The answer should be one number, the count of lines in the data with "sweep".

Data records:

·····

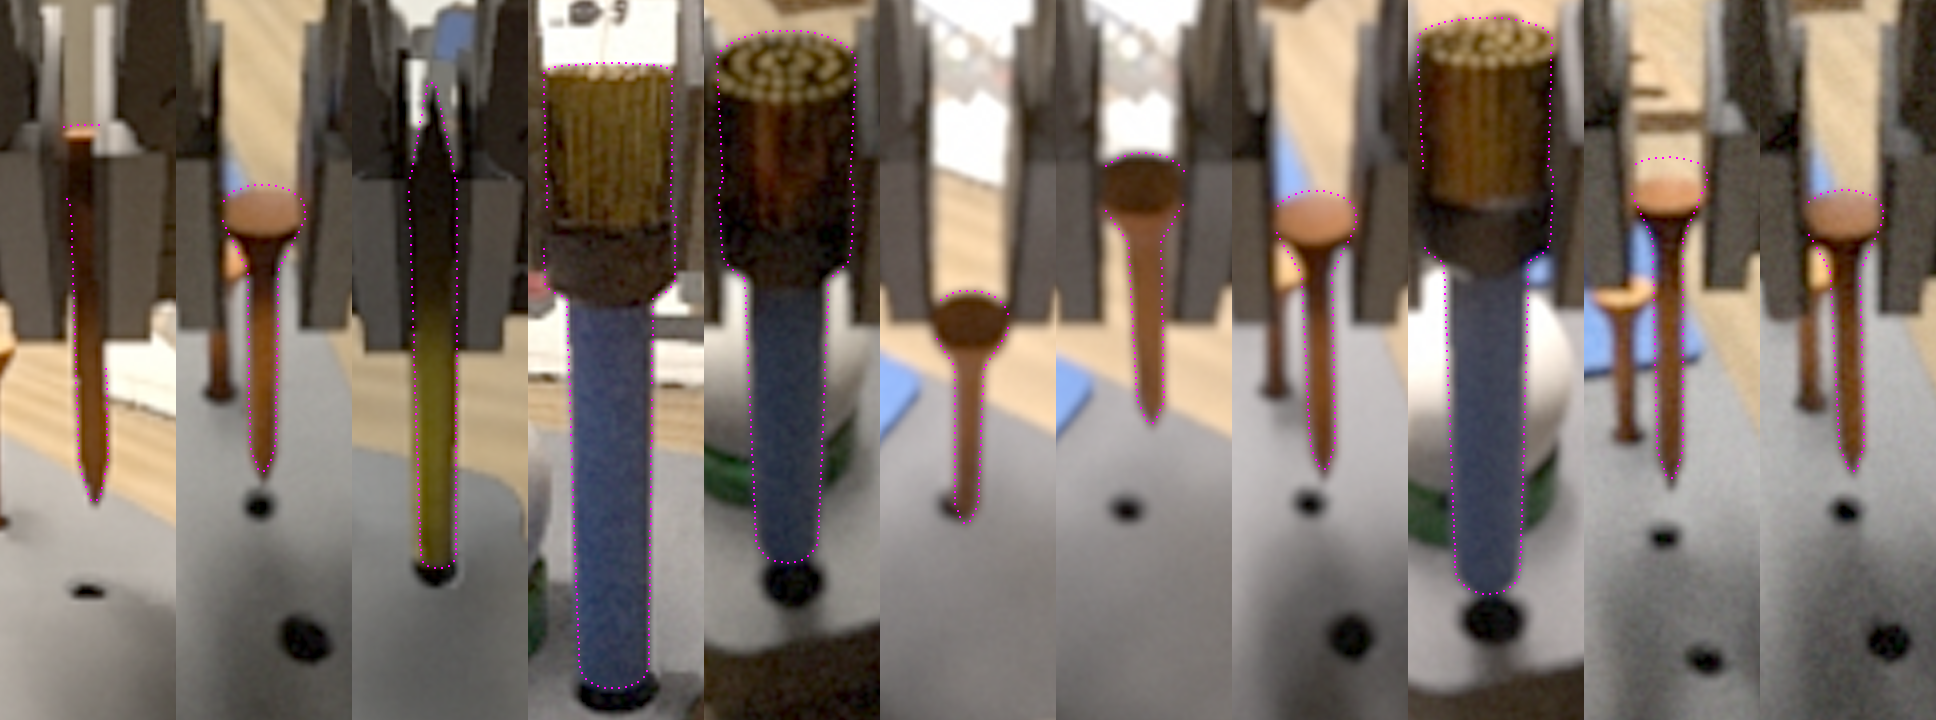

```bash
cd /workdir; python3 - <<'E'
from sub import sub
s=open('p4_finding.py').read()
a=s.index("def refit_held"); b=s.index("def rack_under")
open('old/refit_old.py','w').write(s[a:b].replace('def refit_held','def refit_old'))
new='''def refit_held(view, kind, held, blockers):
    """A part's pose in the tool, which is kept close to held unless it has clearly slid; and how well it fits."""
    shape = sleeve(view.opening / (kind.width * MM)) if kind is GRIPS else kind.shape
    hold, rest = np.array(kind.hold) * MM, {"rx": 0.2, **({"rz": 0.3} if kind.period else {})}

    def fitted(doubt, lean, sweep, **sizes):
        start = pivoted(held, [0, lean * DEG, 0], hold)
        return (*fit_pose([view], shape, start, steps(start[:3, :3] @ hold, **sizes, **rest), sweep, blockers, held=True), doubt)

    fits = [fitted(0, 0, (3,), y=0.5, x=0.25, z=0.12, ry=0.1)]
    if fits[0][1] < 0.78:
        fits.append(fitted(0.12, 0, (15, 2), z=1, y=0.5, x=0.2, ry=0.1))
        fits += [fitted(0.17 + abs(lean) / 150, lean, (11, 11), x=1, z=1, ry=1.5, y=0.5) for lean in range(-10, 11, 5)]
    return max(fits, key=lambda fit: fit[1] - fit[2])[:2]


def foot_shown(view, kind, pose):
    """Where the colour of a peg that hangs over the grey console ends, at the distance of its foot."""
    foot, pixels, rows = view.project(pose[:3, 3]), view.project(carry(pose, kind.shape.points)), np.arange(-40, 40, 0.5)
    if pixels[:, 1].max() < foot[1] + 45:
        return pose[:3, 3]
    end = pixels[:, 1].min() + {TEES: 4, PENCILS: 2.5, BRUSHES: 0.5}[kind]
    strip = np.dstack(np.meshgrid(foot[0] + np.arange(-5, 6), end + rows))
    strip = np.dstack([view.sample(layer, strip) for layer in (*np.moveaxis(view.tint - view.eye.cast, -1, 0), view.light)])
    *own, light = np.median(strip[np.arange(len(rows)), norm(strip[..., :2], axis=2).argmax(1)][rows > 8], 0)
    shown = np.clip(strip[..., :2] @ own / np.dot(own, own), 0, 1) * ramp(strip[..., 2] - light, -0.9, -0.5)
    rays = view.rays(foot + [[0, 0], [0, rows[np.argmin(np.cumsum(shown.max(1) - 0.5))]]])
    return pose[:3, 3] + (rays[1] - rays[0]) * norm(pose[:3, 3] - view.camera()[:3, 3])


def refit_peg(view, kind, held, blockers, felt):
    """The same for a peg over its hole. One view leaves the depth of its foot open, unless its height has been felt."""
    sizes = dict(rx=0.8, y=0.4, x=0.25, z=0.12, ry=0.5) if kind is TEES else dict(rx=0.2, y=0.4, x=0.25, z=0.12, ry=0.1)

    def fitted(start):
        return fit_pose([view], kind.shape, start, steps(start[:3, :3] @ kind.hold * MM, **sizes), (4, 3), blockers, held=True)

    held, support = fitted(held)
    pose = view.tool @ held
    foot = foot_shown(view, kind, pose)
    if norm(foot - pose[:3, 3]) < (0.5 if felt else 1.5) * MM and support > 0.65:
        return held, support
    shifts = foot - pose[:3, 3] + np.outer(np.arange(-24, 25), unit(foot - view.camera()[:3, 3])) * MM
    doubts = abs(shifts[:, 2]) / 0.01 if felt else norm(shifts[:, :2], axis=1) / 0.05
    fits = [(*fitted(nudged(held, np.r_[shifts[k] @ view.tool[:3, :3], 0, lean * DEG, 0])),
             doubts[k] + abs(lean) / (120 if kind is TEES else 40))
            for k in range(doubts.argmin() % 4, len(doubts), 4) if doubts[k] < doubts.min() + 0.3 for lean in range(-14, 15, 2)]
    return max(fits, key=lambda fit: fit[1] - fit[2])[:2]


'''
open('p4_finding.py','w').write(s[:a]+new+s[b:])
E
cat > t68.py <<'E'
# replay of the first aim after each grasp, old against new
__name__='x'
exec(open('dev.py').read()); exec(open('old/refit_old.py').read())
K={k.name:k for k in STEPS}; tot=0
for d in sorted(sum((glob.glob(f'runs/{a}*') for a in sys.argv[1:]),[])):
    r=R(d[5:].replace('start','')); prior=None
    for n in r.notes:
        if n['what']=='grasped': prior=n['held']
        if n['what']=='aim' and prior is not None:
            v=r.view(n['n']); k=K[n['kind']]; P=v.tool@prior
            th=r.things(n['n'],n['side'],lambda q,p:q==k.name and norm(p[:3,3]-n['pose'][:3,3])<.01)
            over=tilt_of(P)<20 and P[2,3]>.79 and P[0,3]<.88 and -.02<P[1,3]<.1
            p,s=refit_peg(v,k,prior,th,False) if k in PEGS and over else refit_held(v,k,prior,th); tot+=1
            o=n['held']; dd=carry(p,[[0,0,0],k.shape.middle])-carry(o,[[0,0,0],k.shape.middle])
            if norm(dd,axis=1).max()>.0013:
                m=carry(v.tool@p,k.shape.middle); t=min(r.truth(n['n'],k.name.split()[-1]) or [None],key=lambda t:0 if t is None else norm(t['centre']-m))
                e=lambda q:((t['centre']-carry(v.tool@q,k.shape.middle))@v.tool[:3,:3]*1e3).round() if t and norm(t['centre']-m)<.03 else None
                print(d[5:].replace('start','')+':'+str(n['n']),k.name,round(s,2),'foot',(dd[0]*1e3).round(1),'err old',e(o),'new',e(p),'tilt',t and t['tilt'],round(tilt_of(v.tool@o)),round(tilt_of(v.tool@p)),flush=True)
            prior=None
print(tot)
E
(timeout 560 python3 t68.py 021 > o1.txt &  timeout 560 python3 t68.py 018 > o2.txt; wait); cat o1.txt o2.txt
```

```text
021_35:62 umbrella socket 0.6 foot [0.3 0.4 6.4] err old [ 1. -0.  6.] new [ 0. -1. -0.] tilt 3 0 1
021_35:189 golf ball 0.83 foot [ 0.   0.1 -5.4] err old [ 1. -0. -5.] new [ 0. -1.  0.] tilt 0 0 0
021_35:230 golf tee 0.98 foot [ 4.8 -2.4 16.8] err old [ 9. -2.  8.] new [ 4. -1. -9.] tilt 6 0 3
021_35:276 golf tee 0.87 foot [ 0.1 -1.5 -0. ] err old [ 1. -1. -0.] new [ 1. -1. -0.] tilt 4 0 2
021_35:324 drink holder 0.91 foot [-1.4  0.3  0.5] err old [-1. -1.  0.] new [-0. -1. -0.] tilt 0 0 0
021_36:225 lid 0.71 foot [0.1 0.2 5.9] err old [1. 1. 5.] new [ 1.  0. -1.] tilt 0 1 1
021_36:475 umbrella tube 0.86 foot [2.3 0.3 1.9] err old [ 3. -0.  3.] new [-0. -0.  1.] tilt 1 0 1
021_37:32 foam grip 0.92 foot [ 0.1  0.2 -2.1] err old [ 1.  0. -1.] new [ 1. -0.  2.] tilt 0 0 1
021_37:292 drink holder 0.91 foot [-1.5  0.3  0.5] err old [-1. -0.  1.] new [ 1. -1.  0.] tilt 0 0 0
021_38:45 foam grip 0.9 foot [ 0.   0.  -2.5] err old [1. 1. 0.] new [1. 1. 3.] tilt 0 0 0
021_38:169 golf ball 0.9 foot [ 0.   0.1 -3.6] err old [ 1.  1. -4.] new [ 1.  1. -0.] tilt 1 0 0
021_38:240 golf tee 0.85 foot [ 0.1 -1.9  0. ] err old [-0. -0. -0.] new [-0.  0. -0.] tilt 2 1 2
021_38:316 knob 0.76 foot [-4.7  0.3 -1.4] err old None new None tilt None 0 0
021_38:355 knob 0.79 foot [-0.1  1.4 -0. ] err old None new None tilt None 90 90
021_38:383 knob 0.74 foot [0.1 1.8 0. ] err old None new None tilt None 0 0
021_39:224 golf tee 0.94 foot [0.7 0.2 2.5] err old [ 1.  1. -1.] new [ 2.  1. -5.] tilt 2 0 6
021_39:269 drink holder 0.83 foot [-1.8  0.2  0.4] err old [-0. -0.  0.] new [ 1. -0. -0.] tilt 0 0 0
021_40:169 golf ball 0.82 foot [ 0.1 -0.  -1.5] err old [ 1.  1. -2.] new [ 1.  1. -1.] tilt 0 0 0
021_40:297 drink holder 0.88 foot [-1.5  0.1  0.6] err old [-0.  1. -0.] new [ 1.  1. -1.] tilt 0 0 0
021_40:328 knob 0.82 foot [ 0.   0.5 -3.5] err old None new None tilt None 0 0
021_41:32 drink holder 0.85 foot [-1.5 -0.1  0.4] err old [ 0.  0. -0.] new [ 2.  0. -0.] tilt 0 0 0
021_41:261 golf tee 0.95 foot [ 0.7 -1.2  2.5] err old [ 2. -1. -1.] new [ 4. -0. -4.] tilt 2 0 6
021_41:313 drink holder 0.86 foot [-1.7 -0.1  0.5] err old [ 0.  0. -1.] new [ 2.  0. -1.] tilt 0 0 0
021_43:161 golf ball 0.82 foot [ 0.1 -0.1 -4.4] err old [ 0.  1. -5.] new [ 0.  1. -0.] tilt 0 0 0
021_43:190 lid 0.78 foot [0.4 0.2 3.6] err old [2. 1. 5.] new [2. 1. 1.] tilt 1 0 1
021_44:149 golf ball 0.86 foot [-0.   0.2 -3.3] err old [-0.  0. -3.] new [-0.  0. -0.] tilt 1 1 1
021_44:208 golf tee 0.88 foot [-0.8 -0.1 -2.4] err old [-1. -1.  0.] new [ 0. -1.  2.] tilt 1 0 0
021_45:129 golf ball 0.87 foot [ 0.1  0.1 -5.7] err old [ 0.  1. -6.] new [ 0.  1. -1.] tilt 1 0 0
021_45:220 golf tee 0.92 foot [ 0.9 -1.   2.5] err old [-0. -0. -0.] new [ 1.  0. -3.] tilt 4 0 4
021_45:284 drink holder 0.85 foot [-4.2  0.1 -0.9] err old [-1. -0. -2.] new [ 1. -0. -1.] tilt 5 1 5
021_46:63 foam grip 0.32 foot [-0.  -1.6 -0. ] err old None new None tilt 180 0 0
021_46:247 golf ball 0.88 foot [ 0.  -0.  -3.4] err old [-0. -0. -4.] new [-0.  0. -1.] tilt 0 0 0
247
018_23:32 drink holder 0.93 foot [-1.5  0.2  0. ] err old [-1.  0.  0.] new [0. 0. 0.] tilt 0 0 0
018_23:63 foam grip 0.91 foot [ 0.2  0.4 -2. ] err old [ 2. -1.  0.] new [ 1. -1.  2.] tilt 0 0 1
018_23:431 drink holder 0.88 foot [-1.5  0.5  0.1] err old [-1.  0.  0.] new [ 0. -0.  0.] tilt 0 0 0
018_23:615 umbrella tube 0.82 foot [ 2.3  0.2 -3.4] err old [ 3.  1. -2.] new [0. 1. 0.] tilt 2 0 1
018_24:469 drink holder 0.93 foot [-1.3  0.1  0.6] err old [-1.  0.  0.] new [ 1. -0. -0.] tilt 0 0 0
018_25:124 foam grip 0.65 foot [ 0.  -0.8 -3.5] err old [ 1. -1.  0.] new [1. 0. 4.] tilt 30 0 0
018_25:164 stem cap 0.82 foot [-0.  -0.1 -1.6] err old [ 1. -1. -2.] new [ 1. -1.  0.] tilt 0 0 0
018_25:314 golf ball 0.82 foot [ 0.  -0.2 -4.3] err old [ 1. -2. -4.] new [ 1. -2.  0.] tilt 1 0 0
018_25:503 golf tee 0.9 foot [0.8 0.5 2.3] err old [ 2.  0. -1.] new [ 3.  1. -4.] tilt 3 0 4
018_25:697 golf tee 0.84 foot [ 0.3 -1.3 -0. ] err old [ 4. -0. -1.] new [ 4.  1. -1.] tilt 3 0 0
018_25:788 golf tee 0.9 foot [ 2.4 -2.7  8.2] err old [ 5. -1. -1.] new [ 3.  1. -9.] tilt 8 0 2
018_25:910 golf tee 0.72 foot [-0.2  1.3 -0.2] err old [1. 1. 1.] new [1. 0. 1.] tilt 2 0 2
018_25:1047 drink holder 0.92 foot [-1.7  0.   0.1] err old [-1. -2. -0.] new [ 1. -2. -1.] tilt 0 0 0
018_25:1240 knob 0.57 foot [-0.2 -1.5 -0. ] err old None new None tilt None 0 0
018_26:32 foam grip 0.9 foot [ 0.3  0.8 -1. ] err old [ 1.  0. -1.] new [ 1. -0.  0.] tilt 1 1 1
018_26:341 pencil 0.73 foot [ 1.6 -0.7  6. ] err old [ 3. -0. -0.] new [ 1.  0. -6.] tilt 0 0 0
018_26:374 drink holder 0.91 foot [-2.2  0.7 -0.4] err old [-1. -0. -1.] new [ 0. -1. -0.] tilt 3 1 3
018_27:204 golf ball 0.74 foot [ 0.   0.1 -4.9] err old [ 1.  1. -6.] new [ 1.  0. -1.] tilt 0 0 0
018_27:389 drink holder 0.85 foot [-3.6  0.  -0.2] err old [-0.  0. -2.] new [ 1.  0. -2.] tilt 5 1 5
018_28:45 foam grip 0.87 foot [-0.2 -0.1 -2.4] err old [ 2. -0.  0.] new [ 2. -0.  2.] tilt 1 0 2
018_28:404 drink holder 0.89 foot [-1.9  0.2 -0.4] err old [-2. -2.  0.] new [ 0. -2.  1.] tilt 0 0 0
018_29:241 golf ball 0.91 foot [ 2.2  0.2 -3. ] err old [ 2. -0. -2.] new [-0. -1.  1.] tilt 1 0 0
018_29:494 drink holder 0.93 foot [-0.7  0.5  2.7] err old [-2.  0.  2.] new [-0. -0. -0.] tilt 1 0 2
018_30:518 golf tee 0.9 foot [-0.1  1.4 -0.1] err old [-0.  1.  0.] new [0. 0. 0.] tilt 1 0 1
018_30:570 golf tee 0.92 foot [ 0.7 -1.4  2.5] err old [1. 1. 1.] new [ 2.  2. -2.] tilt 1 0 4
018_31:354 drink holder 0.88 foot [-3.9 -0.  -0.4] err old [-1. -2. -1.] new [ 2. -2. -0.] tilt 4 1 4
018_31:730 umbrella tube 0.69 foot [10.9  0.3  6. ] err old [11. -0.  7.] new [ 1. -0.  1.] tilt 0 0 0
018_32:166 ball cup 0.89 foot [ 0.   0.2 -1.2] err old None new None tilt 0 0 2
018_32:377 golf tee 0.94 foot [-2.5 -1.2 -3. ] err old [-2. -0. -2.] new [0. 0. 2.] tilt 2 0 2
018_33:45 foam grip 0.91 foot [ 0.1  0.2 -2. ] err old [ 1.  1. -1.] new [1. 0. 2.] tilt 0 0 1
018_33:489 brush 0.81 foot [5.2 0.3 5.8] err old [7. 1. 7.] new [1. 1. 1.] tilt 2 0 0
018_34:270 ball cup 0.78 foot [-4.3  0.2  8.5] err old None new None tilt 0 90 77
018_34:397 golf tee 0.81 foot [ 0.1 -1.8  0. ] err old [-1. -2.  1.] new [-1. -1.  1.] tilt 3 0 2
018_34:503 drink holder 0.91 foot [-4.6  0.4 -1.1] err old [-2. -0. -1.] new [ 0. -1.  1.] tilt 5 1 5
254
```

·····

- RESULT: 2